Côte d’Ivoire : le breuvage local Koutoukou tue 9 personnes à Abobo

Intoxication alimentaire – Alors que les autorités ivoiriennes sont pleinement engagées dans la lutte contre le Covid-19, une information révélée par le préfet d’Abidjan annonce la mort de neuf personnes qui auraient consommé une boisson locale dénommé Koutoukou. A en croire les premiers éléments de l’enquête, la boisson locale serait à l’origine de ces décès survenus il y’a quelques jours dans la commune d’Abobo, l’un des plus grands quartiers de la capitale économique ivoirienne. Des analyses toxicologiques sont en cours selon le préfet d’Abidjan.
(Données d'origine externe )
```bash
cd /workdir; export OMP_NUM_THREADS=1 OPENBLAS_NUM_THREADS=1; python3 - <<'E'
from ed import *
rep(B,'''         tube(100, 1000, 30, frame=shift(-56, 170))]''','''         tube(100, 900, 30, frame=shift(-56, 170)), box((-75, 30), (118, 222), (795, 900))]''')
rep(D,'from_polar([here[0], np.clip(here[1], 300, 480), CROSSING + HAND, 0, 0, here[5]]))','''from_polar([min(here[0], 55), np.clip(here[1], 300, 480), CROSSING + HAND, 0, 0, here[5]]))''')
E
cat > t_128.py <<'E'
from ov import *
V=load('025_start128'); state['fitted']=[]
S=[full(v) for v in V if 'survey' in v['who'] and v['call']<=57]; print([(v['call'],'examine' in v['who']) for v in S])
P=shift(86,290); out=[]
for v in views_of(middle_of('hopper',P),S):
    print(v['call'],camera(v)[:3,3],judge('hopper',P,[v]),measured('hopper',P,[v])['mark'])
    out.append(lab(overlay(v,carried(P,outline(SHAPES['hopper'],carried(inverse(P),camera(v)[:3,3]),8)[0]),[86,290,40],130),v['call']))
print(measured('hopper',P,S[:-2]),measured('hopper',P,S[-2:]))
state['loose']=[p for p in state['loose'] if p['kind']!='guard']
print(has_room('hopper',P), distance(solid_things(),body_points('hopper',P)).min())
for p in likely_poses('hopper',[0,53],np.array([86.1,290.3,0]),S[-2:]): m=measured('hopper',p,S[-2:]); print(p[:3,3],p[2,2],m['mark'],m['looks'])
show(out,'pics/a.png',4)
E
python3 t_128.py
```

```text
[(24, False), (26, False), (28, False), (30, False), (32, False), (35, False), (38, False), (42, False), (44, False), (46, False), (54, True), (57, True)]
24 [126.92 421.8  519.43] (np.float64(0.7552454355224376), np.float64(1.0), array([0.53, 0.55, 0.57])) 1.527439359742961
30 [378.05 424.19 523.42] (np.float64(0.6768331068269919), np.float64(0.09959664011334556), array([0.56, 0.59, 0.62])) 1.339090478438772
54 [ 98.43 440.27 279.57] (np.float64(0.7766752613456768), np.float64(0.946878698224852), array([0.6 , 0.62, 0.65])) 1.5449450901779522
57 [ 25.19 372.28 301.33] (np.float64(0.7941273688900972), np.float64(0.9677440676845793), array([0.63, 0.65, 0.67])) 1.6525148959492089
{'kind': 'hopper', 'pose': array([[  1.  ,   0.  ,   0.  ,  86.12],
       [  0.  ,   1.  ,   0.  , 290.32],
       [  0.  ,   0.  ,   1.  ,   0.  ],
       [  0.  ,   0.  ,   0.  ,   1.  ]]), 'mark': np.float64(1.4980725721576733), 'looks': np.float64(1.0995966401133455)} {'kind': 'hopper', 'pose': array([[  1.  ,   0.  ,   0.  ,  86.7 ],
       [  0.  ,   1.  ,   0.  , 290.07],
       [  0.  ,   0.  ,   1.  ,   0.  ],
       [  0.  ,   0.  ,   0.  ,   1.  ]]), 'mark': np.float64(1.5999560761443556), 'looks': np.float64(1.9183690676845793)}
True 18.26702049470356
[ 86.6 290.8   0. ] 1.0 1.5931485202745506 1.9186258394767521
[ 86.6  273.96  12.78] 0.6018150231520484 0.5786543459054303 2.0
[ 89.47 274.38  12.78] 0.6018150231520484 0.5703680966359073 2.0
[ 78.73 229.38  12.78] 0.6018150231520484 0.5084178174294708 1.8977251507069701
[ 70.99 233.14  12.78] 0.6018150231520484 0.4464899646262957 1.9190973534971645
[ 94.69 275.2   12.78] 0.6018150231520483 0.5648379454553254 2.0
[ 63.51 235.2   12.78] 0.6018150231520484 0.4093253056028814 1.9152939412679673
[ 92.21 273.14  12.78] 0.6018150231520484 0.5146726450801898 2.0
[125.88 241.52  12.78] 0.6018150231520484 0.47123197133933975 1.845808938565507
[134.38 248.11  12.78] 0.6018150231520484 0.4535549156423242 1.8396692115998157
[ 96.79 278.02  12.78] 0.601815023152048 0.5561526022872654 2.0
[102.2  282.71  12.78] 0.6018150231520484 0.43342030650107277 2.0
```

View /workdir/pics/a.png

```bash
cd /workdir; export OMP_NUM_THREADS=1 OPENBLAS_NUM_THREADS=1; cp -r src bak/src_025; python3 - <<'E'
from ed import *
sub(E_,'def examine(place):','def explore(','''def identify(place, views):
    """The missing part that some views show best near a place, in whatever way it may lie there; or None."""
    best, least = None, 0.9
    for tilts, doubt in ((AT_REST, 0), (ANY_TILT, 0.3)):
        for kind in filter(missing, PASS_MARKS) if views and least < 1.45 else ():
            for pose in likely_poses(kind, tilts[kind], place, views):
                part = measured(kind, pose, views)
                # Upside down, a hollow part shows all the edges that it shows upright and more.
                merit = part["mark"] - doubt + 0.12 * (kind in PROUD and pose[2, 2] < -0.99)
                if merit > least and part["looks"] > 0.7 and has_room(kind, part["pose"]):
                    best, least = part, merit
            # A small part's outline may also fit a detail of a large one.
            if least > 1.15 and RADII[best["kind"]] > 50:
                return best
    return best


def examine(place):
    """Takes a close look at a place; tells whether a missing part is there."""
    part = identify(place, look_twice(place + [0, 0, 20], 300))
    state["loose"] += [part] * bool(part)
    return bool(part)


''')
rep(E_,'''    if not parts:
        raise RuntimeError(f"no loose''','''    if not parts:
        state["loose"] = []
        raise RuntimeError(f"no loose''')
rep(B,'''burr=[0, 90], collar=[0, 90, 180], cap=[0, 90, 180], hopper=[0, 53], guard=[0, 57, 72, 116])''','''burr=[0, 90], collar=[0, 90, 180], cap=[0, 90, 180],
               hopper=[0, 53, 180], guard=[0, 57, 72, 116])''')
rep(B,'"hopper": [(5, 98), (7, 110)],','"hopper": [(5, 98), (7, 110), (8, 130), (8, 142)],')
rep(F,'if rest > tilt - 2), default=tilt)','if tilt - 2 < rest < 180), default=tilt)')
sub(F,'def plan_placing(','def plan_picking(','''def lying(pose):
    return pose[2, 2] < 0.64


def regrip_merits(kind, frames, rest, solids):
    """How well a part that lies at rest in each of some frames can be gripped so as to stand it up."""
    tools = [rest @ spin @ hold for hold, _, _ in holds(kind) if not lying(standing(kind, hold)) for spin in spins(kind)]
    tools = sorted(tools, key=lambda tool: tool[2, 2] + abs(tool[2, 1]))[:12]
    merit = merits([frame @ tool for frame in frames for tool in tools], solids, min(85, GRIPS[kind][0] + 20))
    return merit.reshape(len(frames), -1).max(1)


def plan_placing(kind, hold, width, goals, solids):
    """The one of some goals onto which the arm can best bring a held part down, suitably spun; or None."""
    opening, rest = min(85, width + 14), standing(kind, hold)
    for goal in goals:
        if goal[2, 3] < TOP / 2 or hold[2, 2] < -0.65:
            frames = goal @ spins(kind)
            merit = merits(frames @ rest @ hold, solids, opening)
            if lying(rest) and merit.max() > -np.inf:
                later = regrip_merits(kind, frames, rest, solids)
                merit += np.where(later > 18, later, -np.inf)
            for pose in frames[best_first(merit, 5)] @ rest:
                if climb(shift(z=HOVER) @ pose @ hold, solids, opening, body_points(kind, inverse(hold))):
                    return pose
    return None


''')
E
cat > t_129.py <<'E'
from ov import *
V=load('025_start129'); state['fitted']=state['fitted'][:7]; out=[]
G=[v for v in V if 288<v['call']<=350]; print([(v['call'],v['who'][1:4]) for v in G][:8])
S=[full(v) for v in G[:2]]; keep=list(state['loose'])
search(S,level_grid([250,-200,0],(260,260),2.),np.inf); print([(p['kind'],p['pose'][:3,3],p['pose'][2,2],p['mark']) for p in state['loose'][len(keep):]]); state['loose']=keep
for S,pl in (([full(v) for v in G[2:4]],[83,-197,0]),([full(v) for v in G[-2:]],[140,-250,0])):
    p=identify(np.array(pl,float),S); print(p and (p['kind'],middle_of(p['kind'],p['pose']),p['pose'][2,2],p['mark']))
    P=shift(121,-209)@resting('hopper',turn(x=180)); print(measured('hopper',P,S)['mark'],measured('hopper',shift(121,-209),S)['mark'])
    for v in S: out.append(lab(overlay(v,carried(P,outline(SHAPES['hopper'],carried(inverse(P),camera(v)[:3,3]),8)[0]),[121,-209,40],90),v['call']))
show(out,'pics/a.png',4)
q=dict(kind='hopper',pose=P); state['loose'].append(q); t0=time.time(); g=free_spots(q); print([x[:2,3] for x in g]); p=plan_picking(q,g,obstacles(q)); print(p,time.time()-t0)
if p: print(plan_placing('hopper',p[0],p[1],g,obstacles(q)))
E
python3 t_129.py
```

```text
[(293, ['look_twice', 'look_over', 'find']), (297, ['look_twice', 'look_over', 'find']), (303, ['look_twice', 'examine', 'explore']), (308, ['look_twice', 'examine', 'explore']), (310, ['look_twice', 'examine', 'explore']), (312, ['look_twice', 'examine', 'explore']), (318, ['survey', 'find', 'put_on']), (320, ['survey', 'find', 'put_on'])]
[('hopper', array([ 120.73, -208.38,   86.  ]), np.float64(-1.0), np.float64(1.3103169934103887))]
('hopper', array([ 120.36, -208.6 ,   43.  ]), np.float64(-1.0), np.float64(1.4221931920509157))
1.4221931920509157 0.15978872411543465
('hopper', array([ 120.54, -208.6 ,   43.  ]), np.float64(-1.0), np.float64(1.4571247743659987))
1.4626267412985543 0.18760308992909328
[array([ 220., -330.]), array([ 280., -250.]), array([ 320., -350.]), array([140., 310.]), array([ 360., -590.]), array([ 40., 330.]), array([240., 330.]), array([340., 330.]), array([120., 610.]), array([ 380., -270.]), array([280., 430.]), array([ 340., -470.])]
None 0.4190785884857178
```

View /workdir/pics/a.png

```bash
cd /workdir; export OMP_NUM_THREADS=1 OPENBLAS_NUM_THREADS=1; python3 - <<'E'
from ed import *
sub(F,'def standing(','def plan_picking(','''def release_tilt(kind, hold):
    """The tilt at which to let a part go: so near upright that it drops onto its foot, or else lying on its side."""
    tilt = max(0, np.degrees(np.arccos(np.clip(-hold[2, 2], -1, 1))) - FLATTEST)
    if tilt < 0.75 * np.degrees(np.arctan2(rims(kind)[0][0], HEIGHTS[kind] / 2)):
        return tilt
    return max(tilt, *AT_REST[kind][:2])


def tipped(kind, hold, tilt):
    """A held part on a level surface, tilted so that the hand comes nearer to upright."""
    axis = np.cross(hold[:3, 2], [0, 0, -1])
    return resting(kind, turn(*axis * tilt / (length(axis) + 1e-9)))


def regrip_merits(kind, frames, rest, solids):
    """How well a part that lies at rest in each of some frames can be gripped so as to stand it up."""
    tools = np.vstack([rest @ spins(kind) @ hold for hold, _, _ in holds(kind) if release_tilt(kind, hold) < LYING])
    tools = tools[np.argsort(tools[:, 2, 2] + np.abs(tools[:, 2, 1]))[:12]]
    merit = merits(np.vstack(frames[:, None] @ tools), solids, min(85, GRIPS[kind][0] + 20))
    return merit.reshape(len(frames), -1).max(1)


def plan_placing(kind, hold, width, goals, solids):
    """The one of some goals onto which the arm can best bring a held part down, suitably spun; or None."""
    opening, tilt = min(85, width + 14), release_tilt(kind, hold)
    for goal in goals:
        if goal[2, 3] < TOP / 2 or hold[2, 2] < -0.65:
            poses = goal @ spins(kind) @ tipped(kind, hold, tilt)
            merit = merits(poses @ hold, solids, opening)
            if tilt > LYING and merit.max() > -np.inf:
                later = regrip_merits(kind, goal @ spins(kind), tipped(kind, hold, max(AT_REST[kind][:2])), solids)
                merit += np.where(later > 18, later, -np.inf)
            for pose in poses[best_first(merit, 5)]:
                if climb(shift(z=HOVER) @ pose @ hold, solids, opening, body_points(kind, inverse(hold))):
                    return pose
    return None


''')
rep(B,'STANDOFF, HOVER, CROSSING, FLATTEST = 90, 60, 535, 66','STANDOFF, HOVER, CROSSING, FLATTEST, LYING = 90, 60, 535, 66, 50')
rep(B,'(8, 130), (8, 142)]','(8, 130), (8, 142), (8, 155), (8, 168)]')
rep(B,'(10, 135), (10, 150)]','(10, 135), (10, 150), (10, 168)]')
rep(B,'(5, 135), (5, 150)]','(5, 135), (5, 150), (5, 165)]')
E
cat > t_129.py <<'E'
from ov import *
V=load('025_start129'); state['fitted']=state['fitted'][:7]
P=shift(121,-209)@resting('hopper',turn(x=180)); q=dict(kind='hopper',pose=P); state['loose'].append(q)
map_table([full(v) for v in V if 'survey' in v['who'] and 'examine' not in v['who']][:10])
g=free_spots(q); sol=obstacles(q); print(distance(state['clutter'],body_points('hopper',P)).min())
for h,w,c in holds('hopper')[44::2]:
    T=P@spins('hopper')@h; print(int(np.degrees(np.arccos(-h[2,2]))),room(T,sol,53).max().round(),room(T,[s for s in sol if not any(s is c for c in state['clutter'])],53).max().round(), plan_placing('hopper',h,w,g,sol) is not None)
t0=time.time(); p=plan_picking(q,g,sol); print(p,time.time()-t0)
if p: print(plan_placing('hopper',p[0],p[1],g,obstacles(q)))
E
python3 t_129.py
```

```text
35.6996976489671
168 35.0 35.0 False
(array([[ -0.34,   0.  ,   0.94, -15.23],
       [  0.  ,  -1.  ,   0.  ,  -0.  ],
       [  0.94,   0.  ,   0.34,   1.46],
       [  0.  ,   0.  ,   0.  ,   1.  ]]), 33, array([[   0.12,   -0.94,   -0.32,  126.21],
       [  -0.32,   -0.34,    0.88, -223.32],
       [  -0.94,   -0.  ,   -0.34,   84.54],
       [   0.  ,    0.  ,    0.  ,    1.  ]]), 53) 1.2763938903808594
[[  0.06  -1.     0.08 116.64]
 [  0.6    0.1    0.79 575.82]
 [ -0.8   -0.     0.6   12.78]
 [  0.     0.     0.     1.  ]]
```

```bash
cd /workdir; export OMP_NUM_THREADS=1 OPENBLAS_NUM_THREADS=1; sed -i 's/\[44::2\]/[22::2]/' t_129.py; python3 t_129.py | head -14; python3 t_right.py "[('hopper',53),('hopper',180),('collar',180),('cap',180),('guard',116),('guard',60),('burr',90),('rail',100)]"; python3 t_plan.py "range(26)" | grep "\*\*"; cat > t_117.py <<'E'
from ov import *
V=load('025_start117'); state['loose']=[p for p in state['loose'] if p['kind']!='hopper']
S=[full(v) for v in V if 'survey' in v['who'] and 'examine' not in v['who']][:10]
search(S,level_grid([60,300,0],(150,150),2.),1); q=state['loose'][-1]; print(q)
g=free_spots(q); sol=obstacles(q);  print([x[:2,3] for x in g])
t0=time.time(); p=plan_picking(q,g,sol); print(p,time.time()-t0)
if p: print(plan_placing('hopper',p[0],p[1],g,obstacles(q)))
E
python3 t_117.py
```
Très prisé par certains ivoiriens, le breuvage local Koutoukou représente un probable danger pour la santé. Si les maquis et autres lieux de consommation d’alcool et boissons sont fermées en raison du coronavirus, les adeptes du Koutoukou trouvent eux, des alternatives pour satisfaire leur soif dans cette période de crise sanitaire. 9 consommateurs de cette boisson locale ivoirienne sont décédés dans la commune d’Abobo la semaine dernière, selon une information transmise par Toh Bi Vincent, le préfet d’Abidjan. S’il est trop pour tirer certaines conclusions, le préfet rapporte toutefois que les neuf individus ont tous fréquenté un bistrot où l’on servait cette boisson locale appelé Koutoukou. L’enquête a conduit les forces de l’ordre dans le quartier Belleville d’Abobo où 2300 litres de ce breuvage local ont été découverts. L’année dernière en Côte d’Ivoire, une dizaine de personnes perdaient la vie après avoir consommé ce breuvage local. L’analyse toxicologique menée a révélé que certains mélanges avec ce breuvage local, consommés par les adeptes du Koutoukou, était l’origine de ces décès en cascade. Le cas d’Abobo rappelle trait pour trait celui d’Abatta dans la commune de Cocody l’année dernière.

«Des personnes décédées dans le même rayon d’un sous quartier d’Abobo Belleville et dans les mêmes conditions : douleurs abdominales, vertiges , vomissements. Ces personnes ont en commun d’avoir fréquenté ces derniers jours le même bistrot où se vend la même boisson, le koutoukou.  Informé tôt ce matin par des personnes anonymes, nous nous sommes rendus sur le site , avec la Mairie d’Abobo et les forces de sécurité. L’Institut National d’Hygiene Publique (INHP) est à l’œuvre pour les analyses toxicologiques.  09 personnes seraient décédées entre le 16 et le 23 Avril 2020, mais ce sont 06 dont l’identité exacte a été vérifiée pour l’instant.  Sur place , nous avons fait la découverte de 2.300 litres de koutoukou entreposés dans de mauvaises conditions chez un grossiste du quartier.  En Juin 2019, la consommation de koutoukou frelaté avait coûté la vie à 10 personnes dans le village d’Abatta.  Nous rappelons que dans le cadre de la lutte contre le COVID-19 tous les restaurants, bars , maquis, buvettes, bistrots sont interdits de fonctionnement.», a révélé le préfet d’Abidjan. des enquête sont encore pour en savoir davantage sur cette série de décès survenue la semaine dernière dans la commune d’Abobo. Mais tous les éléments concordent pour l’instant vers la piste d’une intoxication à ce breuvage local tant prisé par certains en Côte d’Ivoire. Faute de pouvoir s’offrir de la bière, certains ont trouvé refuge dans les boissons locales comme le Koutoukou, un breuvage souvent fabriqué dans le non-respect de certaines mesures d’hygiène.

Faut-il interdire le Koutoukou pour de bon ?

«Selon les analyses profondes et crédibles du CIAPOL (Centre Ivoirien Anti-Pollution), les échantillons de boissons récupérées sur la scène des décès et sur les boissons saisies ont révélé un pourcentage anormalement élevé de : -Méthanol (8,8%)  -Propanol-2 (4,0%).  Ces produits peuvent causer une mort immédiate de ceux qui s’y exposent.  Par ailleurs, des alcools dont du pastis et des alcools avec des racines ont présenté des pourcentages à doses mortelles de 77,1% et 61%, pourcentages largement déconseillés par le Ministère du Commerce. La combinaison de la consommation de ces alcools est soupçonnée d’avoir causé les décès.», confiait le préfet d’Abidjan, dans une affaire d’intoxication au Koutoukou survenu l’an dernier dans la commune de Cocody, à Abatta pour être plus précis.